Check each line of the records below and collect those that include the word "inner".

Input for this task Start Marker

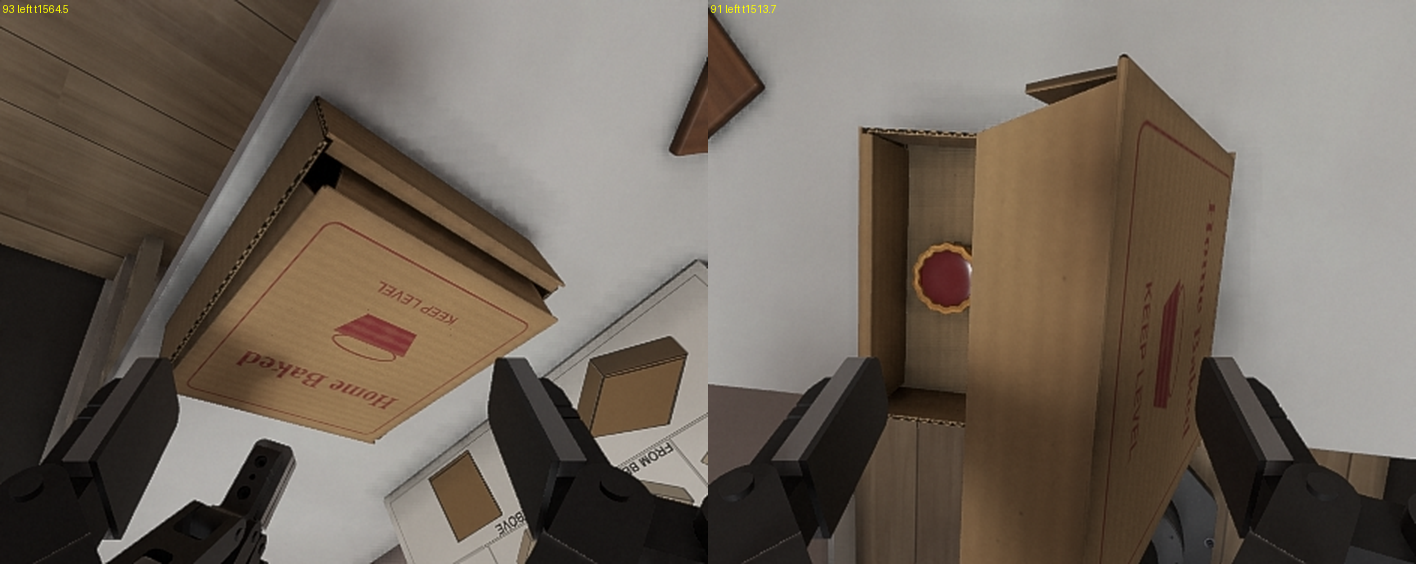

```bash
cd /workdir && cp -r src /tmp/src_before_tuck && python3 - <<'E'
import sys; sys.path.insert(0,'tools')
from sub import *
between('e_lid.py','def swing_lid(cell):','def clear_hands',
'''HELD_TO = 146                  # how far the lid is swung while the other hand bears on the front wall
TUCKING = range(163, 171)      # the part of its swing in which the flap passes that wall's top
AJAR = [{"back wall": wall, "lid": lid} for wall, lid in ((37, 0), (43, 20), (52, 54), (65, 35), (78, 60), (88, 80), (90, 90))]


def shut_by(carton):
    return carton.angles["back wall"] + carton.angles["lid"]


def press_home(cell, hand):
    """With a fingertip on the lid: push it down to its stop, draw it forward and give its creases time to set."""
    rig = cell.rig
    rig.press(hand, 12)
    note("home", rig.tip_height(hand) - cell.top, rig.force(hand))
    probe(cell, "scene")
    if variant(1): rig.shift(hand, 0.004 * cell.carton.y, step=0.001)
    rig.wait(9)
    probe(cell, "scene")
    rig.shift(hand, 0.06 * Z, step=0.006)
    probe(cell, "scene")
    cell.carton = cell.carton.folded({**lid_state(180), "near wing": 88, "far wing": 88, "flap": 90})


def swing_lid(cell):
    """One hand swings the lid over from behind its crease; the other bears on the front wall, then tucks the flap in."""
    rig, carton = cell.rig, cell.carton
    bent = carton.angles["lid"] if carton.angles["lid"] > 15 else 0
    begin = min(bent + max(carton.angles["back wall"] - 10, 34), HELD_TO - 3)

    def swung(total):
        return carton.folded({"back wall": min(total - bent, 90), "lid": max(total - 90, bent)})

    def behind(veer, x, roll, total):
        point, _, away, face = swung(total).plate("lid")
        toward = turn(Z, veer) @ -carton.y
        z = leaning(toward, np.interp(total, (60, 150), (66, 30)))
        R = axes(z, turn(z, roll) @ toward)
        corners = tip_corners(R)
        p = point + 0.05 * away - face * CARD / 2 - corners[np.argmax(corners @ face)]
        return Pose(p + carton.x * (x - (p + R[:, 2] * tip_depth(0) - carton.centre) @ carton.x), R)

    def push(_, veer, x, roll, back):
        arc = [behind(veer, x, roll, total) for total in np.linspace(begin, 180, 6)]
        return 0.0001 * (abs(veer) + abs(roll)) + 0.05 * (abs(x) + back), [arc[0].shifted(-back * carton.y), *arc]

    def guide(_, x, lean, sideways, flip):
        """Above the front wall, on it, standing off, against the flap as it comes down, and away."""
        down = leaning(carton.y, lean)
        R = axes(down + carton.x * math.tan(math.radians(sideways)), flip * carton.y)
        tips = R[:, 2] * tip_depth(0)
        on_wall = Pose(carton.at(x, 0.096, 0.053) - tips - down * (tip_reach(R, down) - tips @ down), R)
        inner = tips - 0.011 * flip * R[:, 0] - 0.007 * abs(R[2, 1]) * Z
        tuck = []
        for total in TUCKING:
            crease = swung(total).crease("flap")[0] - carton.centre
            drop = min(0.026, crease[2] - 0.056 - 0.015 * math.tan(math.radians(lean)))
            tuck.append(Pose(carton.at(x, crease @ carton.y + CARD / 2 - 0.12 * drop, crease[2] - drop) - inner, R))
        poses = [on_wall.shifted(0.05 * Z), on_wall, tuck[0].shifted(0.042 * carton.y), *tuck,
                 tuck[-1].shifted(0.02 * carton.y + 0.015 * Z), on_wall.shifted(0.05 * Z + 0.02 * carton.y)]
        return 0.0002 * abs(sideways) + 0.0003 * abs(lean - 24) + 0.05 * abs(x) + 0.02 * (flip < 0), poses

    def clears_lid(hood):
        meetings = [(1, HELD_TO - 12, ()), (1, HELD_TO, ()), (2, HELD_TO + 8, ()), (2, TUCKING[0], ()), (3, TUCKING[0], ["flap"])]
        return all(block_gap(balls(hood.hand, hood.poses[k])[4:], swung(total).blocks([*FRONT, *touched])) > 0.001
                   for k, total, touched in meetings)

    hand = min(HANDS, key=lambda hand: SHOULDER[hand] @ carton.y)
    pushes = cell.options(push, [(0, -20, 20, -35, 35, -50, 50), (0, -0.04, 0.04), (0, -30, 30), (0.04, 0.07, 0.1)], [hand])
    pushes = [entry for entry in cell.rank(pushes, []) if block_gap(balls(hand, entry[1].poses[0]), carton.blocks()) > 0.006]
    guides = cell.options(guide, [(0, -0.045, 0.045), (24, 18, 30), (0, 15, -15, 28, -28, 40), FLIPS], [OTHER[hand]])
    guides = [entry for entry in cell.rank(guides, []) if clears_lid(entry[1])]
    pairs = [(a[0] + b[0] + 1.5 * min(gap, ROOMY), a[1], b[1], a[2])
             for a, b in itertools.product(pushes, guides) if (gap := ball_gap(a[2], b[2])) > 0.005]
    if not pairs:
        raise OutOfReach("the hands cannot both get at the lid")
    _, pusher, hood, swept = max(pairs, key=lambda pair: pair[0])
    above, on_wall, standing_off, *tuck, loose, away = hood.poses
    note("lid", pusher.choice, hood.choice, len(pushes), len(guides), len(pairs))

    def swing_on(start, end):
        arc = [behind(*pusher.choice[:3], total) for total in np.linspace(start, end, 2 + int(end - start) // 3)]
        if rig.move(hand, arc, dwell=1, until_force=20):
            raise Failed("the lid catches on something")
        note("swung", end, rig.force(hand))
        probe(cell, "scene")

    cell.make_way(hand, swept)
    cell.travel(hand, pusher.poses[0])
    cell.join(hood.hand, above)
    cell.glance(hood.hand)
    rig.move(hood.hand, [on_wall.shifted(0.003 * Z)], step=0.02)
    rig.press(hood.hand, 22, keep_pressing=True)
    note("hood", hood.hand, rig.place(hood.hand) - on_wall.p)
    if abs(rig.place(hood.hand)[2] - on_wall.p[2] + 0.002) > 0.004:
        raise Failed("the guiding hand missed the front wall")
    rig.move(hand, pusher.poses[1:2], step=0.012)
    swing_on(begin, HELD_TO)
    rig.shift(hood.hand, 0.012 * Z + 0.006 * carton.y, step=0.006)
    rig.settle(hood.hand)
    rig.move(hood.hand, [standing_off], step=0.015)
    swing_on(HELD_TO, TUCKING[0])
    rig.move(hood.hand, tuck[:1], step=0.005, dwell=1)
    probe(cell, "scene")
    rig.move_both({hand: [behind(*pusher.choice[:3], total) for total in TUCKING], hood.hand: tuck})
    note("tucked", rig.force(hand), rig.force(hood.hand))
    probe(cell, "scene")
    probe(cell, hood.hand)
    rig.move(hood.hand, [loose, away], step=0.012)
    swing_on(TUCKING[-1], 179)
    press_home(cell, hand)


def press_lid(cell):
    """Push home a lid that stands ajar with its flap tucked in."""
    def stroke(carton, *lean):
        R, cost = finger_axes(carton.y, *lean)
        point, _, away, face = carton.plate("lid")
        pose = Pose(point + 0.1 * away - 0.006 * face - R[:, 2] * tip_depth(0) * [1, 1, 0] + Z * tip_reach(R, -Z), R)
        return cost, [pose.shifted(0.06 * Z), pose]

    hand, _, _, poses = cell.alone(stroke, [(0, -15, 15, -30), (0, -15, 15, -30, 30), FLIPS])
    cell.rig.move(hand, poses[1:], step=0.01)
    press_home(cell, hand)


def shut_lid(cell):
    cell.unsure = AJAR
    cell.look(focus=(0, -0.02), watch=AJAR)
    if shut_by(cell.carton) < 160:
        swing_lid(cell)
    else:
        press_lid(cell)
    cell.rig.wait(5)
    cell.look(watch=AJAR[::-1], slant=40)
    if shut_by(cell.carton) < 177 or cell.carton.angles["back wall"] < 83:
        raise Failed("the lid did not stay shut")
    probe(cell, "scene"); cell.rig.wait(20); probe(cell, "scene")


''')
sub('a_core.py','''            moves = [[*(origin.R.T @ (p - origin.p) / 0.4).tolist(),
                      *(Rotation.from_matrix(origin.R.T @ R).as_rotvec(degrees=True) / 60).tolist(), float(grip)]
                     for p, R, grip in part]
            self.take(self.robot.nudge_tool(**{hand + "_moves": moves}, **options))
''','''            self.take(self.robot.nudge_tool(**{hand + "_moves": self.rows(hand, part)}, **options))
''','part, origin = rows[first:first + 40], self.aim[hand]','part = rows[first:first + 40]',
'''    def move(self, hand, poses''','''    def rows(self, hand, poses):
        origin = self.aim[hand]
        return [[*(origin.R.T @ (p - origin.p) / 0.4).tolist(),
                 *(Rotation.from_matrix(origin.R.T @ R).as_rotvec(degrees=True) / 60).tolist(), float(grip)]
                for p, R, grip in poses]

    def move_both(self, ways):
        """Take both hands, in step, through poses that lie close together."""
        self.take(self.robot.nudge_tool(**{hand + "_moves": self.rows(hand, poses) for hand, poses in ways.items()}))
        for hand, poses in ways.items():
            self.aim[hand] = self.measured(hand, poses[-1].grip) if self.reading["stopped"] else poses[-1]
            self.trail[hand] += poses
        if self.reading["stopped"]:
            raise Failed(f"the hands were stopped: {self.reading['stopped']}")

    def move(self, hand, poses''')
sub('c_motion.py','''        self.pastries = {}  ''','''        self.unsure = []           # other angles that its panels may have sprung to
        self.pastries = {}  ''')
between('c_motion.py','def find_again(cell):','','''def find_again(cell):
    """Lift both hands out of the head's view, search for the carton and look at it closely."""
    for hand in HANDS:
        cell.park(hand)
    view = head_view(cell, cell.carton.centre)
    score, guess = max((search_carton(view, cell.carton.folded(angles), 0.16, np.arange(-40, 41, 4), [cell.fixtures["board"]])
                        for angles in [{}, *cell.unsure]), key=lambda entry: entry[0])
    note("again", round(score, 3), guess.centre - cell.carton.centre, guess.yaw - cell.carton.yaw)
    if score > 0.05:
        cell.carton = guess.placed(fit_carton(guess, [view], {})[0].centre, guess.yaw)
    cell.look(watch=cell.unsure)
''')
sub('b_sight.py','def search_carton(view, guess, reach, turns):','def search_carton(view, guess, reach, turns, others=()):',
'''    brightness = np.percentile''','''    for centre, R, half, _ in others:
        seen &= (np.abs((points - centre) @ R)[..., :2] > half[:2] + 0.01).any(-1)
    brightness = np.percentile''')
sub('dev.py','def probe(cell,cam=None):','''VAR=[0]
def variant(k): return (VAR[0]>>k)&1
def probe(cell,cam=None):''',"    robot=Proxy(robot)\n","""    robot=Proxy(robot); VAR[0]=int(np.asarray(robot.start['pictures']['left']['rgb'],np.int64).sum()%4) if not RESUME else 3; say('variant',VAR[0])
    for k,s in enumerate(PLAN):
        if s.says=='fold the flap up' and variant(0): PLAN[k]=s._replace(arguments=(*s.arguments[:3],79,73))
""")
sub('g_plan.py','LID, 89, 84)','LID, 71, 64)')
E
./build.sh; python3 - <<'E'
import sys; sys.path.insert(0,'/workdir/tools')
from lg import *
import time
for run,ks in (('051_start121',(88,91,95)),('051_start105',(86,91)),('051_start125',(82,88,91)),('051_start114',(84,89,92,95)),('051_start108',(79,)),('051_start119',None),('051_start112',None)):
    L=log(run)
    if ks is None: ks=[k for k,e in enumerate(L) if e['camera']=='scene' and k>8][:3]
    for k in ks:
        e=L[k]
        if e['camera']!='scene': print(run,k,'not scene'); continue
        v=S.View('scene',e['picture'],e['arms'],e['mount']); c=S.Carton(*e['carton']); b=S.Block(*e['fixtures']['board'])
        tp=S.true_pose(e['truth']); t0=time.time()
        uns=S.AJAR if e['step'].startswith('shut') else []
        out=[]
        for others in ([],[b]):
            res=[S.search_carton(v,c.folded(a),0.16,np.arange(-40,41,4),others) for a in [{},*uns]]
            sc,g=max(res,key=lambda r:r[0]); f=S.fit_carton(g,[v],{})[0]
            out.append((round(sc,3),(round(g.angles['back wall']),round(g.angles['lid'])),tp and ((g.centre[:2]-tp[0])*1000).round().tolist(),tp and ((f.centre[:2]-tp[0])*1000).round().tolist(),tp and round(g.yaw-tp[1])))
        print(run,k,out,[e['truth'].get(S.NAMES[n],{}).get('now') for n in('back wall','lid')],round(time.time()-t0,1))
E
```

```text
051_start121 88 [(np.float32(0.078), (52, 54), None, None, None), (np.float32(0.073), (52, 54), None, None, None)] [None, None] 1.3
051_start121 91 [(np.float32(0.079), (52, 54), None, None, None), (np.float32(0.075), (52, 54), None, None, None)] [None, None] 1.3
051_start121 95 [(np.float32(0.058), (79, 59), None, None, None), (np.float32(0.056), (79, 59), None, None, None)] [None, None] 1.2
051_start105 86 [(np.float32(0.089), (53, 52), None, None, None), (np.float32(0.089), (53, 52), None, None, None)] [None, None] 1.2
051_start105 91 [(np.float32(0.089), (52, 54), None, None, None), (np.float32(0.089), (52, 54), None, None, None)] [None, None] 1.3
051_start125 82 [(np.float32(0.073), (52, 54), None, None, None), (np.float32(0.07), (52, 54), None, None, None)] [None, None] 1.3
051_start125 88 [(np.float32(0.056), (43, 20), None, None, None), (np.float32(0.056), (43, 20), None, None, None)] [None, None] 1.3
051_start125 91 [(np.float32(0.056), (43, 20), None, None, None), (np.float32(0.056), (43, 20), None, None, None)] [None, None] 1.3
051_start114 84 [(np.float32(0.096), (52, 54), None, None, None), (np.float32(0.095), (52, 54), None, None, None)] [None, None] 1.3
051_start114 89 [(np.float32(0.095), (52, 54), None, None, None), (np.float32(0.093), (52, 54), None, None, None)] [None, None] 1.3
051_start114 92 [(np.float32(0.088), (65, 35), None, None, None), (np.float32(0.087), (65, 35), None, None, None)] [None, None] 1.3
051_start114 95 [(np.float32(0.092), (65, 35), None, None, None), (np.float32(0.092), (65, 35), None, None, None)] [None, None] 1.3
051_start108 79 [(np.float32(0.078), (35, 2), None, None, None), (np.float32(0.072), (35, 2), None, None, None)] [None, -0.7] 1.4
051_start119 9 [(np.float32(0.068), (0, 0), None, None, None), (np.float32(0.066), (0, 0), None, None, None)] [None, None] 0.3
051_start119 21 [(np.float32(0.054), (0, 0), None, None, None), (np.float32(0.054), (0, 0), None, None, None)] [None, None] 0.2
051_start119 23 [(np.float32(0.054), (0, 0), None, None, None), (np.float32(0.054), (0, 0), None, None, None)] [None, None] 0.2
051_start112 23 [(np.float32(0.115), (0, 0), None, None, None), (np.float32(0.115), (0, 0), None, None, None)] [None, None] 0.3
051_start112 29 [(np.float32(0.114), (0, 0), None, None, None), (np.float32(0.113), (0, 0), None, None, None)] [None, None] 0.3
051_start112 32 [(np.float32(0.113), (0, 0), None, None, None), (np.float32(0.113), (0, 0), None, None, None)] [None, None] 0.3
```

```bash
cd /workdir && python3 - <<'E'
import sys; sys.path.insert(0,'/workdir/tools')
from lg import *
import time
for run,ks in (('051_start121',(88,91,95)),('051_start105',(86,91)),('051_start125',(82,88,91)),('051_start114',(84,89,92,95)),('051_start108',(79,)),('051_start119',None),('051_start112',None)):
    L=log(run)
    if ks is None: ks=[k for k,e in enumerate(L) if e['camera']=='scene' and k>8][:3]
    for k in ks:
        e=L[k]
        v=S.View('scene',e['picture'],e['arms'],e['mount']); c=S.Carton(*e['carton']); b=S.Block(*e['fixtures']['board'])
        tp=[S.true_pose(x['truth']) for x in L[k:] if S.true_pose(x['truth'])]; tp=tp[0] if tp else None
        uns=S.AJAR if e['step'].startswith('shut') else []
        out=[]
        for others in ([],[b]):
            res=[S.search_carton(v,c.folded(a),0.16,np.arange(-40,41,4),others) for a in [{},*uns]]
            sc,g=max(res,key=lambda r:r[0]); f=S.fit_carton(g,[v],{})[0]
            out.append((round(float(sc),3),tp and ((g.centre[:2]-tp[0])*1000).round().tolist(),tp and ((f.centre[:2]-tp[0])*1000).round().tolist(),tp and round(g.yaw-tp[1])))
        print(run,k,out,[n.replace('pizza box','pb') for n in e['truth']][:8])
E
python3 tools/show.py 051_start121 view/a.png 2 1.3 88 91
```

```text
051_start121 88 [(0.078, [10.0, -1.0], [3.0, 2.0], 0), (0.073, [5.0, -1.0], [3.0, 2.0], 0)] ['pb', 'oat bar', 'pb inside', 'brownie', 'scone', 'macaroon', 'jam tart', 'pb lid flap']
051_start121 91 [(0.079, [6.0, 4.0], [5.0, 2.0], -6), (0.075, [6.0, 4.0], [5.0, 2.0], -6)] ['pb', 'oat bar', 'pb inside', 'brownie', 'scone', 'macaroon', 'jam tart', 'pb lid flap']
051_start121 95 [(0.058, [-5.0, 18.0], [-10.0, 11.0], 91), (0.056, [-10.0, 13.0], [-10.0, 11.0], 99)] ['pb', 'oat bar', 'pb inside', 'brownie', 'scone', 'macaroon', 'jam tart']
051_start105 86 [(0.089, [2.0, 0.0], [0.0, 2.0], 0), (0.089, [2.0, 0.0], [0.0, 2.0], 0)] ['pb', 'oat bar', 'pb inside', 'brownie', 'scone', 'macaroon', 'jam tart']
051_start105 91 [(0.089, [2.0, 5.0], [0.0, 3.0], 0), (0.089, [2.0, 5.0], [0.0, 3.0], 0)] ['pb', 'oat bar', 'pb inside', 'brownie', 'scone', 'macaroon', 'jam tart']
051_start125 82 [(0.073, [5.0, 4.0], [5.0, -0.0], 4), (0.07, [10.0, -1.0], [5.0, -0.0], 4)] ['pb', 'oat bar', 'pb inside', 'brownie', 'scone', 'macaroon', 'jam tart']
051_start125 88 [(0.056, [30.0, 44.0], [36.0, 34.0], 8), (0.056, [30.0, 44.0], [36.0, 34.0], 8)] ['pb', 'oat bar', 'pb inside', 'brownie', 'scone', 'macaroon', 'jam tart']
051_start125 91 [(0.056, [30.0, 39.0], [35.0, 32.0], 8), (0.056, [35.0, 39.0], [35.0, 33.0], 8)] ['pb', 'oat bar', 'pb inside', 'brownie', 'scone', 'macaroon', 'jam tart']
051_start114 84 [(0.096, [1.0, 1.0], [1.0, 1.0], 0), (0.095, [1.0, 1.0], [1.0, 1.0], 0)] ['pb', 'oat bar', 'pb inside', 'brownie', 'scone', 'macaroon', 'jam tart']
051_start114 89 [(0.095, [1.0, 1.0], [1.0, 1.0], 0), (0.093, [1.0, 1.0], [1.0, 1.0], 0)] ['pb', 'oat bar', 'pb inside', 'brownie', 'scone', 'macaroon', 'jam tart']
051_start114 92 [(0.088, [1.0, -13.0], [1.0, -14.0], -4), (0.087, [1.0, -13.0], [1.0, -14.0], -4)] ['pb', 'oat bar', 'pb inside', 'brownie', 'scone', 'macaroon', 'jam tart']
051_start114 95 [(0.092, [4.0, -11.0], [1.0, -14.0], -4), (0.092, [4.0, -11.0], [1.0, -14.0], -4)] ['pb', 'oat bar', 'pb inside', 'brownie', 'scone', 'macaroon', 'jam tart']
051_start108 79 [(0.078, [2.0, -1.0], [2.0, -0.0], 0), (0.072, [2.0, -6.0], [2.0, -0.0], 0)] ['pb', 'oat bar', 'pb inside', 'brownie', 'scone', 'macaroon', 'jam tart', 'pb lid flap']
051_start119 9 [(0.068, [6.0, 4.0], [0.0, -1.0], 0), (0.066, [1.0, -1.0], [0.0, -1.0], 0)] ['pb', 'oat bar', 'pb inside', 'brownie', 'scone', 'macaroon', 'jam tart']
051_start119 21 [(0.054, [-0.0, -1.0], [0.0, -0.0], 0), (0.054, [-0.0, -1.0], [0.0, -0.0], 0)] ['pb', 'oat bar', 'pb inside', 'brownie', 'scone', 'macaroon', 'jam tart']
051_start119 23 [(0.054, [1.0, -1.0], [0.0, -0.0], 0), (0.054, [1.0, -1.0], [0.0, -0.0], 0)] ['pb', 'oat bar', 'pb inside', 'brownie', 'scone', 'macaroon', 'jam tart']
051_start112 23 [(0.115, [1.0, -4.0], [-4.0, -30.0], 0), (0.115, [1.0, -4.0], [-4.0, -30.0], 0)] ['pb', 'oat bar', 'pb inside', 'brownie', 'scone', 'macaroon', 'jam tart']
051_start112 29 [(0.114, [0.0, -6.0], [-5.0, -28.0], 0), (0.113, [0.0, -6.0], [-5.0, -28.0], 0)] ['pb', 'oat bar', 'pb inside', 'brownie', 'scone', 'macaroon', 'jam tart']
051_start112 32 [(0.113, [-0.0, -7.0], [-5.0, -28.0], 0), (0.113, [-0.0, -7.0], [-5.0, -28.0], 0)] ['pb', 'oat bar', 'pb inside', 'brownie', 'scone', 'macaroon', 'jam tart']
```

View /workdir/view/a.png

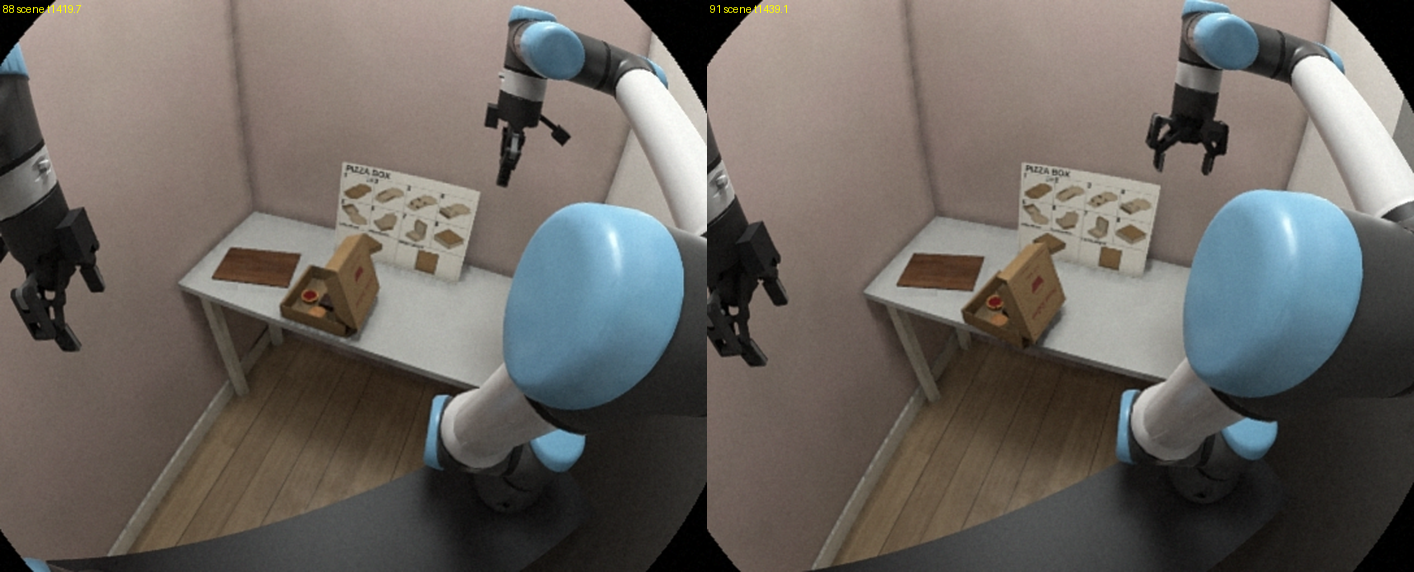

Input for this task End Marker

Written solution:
        inner = tips - 0.011 * flip * R[:, 0] - 0.007 * abs(R[2, 1]) * Z
            tuck.append(Pose(carton.at(x, crease @ carton.y + CARD / 2 - 0.12 * drop, crease[2] - drop) - inner, R))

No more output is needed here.